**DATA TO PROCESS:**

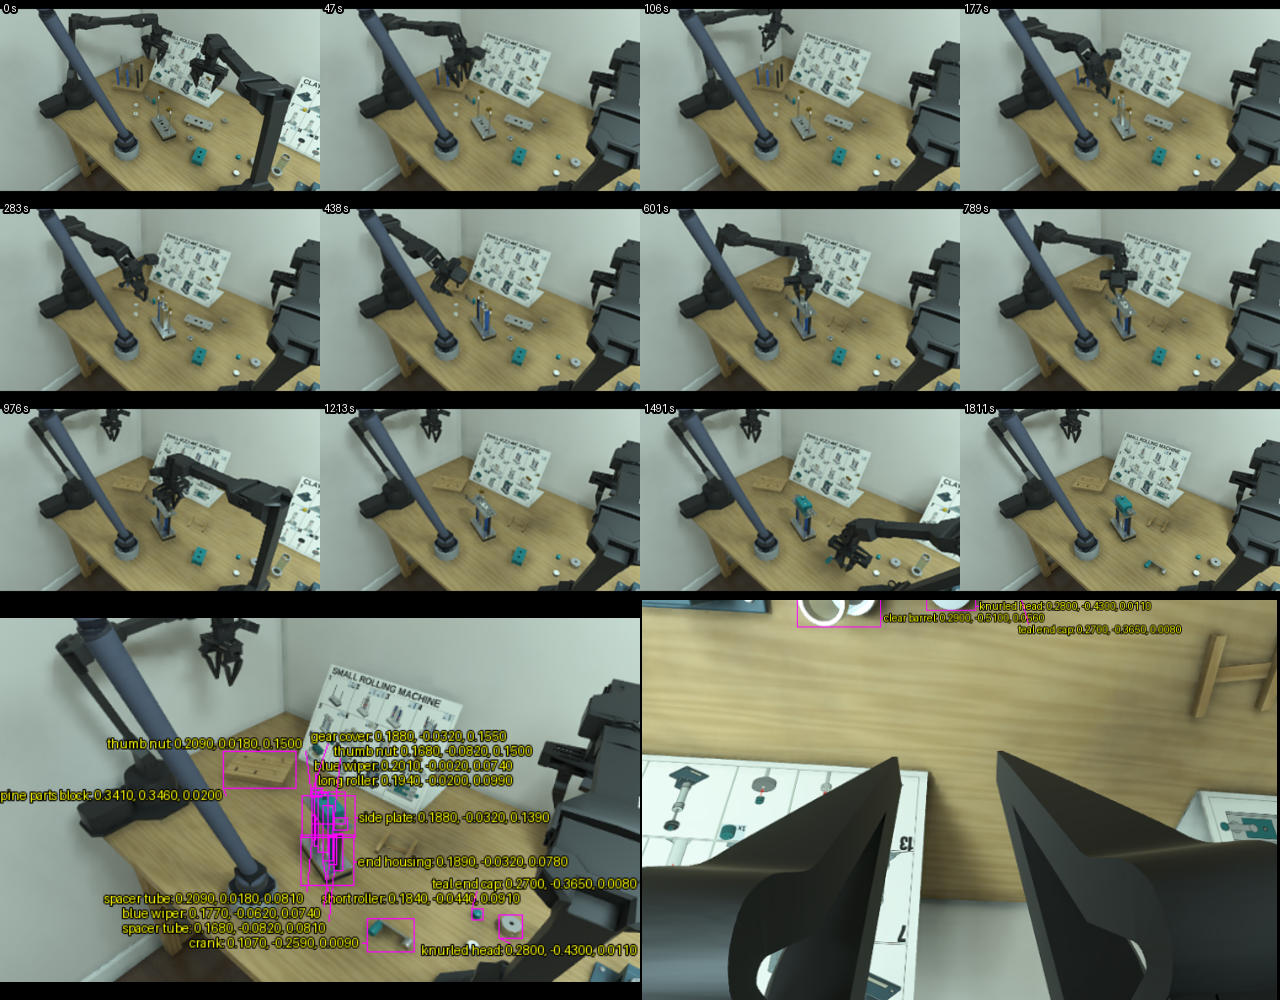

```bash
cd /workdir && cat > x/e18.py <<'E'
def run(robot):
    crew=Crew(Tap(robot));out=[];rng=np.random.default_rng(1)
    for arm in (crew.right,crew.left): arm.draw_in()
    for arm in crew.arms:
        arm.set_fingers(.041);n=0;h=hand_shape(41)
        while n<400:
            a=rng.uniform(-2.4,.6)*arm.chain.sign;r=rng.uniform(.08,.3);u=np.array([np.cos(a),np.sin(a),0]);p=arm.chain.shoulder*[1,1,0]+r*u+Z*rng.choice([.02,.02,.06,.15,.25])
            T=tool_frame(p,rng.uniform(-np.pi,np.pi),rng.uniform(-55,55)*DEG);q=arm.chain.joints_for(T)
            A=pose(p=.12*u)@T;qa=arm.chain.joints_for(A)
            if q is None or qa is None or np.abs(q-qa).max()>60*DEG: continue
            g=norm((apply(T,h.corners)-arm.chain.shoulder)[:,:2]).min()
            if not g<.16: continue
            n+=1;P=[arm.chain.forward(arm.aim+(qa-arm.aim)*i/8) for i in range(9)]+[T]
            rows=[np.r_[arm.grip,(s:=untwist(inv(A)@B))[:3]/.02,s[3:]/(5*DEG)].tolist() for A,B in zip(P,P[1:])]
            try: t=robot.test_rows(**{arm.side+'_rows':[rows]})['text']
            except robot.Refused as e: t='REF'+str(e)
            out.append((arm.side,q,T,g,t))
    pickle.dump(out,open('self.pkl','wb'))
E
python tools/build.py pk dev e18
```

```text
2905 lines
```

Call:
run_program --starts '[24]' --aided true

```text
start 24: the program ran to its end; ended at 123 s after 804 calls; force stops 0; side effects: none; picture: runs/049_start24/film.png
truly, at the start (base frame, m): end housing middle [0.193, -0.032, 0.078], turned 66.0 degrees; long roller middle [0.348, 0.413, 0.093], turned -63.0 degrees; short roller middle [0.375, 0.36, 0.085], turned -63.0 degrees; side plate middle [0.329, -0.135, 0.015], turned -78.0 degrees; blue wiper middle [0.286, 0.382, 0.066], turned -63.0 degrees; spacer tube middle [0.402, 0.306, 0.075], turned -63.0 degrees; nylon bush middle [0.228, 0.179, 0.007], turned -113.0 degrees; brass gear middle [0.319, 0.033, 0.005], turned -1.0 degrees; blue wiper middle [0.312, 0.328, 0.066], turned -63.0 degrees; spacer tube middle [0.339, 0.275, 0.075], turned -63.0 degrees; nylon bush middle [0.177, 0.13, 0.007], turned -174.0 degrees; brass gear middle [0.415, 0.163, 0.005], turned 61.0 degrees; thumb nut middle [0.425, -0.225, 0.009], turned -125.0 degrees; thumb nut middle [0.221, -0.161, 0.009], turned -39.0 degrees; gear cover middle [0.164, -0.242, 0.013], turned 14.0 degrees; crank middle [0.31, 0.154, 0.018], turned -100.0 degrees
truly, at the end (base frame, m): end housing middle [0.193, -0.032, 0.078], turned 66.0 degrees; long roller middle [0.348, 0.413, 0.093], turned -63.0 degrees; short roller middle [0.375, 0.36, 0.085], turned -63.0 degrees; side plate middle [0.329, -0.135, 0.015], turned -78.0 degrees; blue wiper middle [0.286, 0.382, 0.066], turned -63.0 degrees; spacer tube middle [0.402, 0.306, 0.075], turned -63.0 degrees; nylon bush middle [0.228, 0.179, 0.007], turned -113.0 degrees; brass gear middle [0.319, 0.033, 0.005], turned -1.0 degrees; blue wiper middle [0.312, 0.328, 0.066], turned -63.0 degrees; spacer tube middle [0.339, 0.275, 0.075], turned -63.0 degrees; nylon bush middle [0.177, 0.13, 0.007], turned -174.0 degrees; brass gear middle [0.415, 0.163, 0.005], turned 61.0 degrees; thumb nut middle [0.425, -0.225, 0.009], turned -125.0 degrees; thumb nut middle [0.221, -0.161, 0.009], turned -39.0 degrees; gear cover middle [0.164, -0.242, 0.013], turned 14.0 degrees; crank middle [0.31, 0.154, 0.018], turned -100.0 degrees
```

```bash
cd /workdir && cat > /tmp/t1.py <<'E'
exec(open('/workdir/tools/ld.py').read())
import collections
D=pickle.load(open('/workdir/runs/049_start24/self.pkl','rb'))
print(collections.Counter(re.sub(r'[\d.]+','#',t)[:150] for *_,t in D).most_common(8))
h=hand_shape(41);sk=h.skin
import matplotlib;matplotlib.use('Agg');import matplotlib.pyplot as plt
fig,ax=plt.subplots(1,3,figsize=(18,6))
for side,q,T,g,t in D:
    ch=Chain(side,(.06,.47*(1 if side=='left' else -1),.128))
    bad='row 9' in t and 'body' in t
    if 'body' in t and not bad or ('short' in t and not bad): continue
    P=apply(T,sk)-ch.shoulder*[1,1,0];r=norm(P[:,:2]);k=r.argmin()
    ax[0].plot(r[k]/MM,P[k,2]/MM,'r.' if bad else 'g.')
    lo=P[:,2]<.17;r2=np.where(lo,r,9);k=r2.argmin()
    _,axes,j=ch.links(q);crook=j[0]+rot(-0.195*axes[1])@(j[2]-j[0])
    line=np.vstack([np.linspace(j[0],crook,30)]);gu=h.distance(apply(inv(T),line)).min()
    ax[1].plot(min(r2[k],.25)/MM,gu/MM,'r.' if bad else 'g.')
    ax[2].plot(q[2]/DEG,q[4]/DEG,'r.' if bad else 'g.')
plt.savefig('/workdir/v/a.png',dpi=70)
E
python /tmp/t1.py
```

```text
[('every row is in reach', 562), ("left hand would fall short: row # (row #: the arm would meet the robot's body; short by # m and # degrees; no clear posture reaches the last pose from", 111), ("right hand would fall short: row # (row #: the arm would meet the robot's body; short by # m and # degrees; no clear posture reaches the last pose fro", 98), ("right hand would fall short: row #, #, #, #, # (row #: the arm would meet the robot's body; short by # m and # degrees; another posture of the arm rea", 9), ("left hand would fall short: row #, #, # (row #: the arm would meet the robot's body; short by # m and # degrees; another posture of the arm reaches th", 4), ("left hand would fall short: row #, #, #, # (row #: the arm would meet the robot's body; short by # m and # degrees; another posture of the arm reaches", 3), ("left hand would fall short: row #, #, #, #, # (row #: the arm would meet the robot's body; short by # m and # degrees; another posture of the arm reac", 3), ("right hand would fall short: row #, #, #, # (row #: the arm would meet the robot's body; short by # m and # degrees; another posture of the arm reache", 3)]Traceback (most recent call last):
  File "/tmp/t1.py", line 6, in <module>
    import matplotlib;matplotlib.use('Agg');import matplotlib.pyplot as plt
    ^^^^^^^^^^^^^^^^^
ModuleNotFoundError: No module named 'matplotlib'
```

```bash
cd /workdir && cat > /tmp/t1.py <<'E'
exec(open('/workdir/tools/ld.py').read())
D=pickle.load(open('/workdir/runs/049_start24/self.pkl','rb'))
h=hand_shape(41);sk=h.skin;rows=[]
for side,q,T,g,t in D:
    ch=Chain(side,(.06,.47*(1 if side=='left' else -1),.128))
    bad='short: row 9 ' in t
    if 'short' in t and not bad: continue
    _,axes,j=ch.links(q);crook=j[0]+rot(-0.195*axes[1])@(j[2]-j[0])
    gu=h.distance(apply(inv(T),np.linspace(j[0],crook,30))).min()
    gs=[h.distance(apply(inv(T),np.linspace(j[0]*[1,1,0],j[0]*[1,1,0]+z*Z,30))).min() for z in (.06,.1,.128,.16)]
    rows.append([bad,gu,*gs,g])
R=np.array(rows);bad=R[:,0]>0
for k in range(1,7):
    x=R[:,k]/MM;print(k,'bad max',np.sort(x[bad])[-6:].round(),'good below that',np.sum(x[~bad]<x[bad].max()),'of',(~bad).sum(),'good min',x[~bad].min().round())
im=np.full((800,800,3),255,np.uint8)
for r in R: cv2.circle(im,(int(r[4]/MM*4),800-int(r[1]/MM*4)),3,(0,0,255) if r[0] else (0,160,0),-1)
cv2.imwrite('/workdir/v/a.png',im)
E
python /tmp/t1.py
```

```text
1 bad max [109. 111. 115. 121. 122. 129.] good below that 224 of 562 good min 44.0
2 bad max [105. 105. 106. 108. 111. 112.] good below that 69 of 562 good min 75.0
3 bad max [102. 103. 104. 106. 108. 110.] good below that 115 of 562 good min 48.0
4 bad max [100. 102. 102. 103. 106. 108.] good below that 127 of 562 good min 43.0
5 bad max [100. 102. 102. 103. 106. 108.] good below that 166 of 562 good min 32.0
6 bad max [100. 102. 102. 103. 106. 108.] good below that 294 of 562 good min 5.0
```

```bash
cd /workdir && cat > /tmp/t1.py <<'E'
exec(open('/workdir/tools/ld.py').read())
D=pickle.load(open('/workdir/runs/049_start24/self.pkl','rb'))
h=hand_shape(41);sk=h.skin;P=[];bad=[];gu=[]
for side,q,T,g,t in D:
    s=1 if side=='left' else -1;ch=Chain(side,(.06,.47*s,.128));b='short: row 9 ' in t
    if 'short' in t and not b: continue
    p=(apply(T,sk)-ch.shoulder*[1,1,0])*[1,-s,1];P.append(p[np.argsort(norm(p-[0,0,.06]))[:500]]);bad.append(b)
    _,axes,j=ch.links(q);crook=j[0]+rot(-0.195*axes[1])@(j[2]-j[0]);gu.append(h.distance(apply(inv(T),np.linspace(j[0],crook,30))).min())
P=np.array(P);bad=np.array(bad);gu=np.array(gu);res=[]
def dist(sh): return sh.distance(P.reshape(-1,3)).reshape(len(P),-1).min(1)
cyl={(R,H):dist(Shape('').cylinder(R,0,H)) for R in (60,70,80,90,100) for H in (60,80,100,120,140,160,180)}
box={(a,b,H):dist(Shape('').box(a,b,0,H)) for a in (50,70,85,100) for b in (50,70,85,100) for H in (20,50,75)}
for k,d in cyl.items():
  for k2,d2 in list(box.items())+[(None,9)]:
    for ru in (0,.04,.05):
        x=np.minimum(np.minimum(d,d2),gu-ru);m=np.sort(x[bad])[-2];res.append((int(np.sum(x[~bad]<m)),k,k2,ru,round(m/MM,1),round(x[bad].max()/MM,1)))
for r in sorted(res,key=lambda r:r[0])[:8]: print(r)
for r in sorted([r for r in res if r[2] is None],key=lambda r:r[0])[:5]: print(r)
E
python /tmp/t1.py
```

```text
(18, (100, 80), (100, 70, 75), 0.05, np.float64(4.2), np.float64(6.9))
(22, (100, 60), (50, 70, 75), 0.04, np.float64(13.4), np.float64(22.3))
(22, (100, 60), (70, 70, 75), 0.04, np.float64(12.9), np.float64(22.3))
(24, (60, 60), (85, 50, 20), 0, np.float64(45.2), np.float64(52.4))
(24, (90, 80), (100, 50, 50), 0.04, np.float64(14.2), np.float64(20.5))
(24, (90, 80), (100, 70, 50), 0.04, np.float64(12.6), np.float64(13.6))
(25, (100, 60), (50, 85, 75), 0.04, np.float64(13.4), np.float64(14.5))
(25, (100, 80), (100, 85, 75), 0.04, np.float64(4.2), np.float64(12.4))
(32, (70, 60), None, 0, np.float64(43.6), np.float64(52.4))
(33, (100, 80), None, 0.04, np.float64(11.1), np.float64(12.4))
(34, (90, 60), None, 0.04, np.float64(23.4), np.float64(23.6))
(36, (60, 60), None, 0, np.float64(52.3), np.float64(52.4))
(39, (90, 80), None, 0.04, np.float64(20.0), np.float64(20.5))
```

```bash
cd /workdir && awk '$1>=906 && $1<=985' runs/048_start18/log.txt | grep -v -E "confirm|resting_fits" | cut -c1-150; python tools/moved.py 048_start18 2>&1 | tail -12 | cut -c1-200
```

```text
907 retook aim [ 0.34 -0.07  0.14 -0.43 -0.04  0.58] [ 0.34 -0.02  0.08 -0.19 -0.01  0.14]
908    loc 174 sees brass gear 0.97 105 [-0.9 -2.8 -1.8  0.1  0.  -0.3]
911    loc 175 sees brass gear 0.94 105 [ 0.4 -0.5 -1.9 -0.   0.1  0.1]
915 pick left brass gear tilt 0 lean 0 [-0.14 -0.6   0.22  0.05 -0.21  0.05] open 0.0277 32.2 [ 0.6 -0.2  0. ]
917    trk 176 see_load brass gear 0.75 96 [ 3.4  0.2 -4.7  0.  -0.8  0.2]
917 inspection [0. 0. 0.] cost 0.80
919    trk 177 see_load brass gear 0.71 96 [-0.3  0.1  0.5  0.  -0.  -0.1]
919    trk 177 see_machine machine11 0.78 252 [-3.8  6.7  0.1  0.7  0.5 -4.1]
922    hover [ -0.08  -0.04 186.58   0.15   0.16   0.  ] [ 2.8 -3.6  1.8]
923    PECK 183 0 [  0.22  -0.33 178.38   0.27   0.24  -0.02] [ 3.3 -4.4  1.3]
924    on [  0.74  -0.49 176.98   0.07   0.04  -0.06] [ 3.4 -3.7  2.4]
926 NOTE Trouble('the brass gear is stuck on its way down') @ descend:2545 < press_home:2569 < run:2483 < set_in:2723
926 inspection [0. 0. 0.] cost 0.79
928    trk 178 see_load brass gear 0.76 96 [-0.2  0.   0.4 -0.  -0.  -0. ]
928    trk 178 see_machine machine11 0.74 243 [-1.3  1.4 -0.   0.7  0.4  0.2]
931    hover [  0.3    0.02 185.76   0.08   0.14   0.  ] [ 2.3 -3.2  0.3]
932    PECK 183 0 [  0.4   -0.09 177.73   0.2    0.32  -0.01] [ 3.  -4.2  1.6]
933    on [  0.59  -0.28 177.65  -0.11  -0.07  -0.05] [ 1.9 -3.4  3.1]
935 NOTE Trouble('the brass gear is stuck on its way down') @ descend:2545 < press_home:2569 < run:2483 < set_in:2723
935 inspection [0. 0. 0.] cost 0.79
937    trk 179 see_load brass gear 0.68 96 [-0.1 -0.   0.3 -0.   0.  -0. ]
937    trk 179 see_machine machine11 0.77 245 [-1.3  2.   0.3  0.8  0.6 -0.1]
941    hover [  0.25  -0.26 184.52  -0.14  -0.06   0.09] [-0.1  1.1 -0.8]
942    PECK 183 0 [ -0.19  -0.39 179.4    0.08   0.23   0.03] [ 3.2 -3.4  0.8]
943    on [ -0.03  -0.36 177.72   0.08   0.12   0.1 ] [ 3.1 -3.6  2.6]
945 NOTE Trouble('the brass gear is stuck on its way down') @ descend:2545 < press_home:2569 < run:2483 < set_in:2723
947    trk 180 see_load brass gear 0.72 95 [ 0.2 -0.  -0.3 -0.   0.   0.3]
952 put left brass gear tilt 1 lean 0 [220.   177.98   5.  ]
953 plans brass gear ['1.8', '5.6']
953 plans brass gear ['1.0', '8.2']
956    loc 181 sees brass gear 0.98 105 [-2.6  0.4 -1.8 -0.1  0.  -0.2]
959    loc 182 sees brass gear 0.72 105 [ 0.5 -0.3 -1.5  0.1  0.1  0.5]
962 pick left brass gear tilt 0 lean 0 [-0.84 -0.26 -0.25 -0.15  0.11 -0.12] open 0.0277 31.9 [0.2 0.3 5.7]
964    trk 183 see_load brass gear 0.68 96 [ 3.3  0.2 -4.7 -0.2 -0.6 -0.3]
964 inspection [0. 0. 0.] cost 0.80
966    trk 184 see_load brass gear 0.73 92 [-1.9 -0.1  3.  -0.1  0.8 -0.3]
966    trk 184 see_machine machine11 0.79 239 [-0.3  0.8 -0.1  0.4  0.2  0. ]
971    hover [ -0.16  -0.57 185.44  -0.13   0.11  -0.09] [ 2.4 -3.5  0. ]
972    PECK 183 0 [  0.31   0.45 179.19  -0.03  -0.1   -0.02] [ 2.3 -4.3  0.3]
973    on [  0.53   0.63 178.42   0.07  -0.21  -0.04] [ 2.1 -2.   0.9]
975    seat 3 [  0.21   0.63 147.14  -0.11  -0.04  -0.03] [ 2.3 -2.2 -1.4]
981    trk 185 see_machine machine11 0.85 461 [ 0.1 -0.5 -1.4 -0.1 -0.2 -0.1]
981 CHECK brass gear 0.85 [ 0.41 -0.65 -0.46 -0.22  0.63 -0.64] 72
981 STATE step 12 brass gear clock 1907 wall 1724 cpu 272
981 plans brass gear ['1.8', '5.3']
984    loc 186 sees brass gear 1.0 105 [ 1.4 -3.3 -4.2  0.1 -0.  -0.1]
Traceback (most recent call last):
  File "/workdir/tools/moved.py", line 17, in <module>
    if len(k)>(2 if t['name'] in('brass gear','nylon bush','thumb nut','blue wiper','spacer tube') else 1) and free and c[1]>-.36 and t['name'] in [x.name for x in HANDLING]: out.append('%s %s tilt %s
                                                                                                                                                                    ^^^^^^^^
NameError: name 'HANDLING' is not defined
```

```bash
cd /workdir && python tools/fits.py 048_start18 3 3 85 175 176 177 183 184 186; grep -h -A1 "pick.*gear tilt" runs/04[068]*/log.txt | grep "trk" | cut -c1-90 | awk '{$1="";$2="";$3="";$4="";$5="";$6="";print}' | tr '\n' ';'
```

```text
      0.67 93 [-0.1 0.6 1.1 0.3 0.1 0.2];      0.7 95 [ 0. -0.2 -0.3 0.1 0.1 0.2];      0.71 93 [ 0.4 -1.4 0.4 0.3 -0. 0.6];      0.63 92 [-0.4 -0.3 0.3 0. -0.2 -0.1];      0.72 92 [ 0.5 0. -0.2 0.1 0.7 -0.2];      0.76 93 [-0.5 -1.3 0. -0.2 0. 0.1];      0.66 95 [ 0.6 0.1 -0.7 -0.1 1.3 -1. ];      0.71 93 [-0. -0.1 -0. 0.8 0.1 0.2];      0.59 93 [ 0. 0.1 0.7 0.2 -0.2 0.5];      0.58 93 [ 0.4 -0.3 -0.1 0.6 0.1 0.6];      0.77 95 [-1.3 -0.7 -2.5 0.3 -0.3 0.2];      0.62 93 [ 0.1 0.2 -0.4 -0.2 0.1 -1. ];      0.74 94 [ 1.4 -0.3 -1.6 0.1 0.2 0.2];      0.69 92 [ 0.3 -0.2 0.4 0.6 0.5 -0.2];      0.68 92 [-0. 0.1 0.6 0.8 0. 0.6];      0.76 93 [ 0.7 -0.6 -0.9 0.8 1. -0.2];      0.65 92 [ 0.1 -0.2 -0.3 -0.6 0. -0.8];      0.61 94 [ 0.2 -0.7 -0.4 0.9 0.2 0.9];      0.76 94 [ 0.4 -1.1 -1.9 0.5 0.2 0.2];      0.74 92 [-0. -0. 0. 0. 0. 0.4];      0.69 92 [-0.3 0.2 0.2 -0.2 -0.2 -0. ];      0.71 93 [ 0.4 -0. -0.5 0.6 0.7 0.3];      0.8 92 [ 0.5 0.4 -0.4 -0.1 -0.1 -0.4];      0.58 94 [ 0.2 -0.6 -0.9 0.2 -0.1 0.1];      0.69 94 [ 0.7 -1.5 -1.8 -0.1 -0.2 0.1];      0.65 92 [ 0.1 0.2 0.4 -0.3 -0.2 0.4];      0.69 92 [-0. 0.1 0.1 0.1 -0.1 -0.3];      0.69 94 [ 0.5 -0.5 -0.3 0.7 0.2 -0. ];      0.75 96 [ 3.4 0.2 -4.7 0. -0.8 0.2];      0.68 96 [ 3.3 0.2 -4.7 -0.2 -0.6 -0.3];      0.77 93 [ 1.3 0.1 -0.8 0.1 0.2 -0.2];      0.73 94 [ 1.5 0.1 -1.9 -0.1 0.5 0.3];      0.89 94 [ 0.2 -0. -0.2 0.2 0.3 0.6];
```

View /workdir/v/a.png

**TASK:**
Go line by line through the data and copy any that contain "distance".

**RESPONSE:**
    line=np.vstack([np.linspace(j[0],crook,30)]);gu=h.distance(apply(inv(T),line)).min()
    gu=h.distance(apply(inv(T),np.linspace(j[0],crook,30))).min()
    gs=[h.distance(apply(inv(T),np.linspace(j[0]*[1,1,0],j[0]*[1,1,0]+z*Z,30))).min() for z in (.06,.1,.128,.16)]
    _,axes,j=ch.links(q);crook=j[0]+rot(-0.195*axes[1])@(j[2]-j[0]);gu.append(h.distance(apply(inv(T),np.linspace(j[0],crook,30))).min())
def dist(sh): return sh.distance(P.reshape(-1,3)).reshape(len(P),-1).min(1)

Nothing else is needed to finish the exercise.